When Stanford lecturer Tony Seba released his highly publicized study on electric vehicles and Transportation as a Service a few months ago, he estimated the impact of reduced demand on what he considered high cost oil production and concluded that the oil sands would be one of the first basins displaced by electricity. “…more than half of oil production in Canada” will be stranded, according to Rethinking Transportation 2020-2030: The Disruption of Transportation and the Collapse of the Internal-Combustion Vehicle and Oil Industries.

Last May, when I debated Dr. Gordon Cornwall of the Green Party of Canada in Vancouver about the oil sands and the Trans Mountain Expansion, my explanation of how the oil sands was driving down costs was dismissed as a “technical trick.”

There’s nothing tricky about new technologies. Birns explains how both the in situ producers (e.g. Cenovus) and the miners (e.g. Suncor, Imperial Oil) are innovating to become more competitive.

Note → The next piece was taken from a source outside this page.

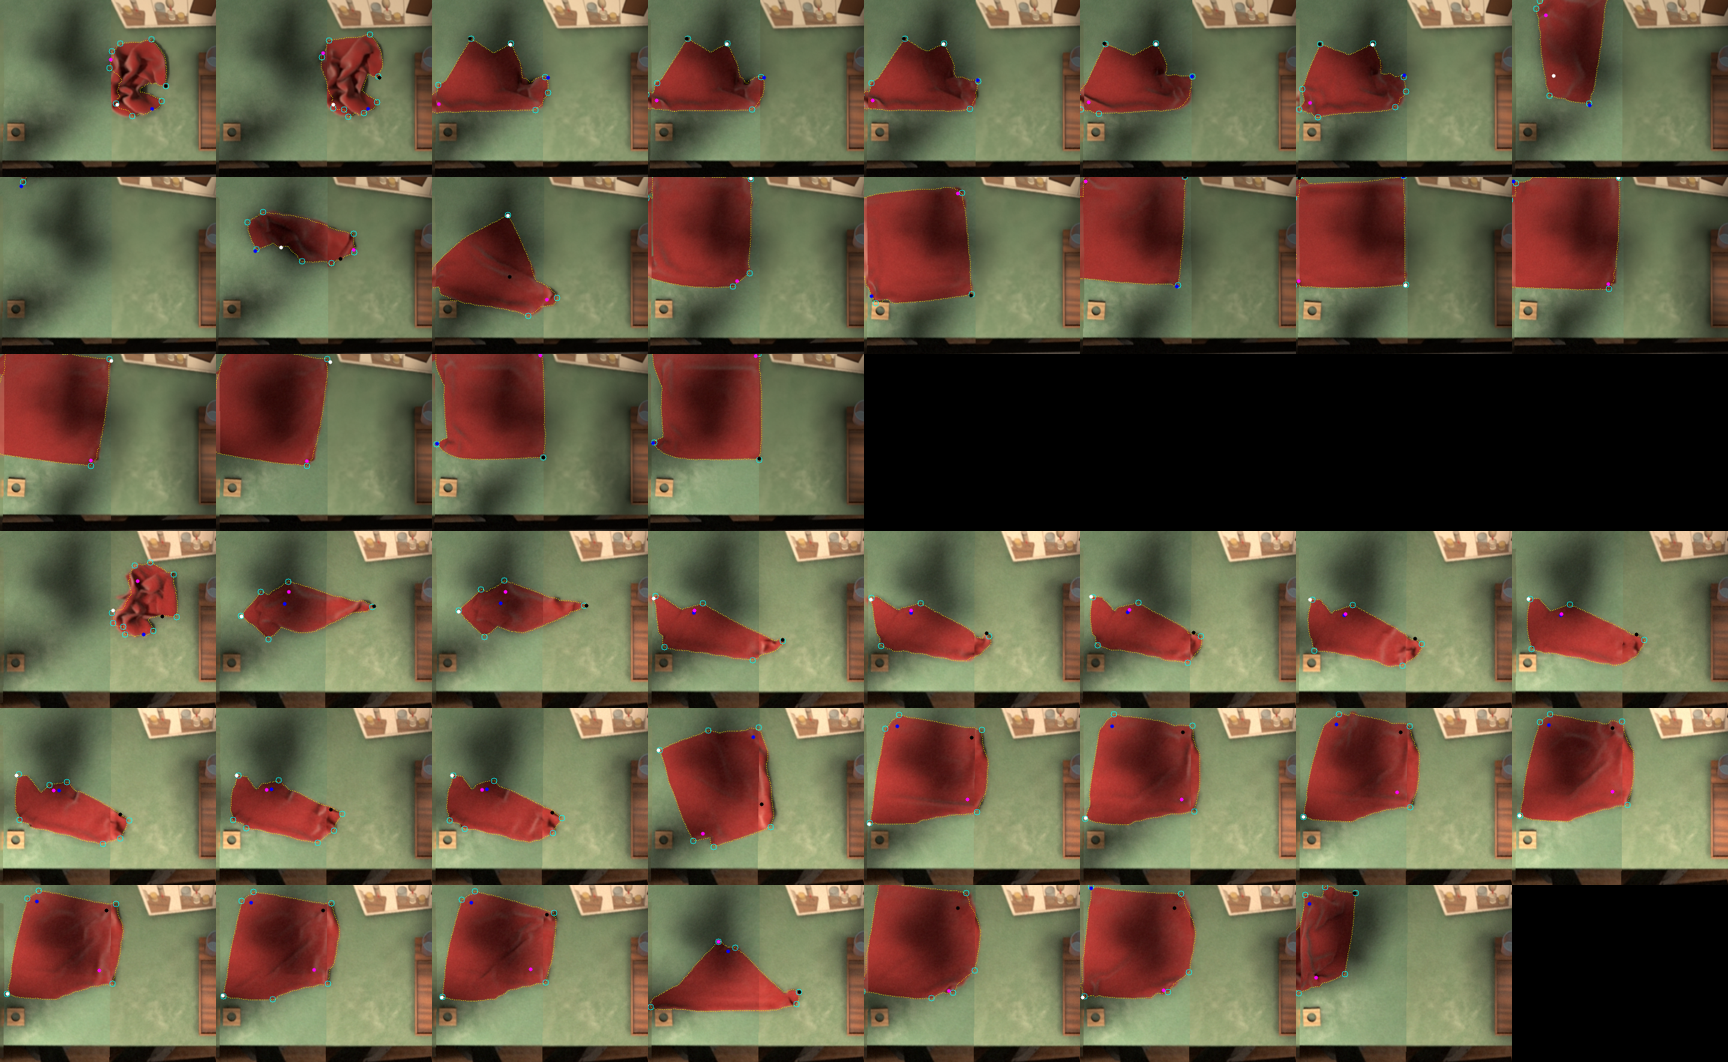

In fact, on the in situ side, costs are so low now – with cash operating costs in the $7 to $8 range – that the best producers are competitive with the second tier of American shale producers, according to Birn.

And those costs are likely to drop another 20 to 30 per cent over the next decade.

It’s time to change the image of the Alberta oil sands.

1 thought on “Podcast: Plunging oil sands production costs explained, with Kevin Birn of IHS MarkIt”

  1. I agree. Take out the asphaltenes, burn them to make steam instead of natural gas and coinject the flue gas and you have one of the lowest greenhouse gas emissions oils in the world.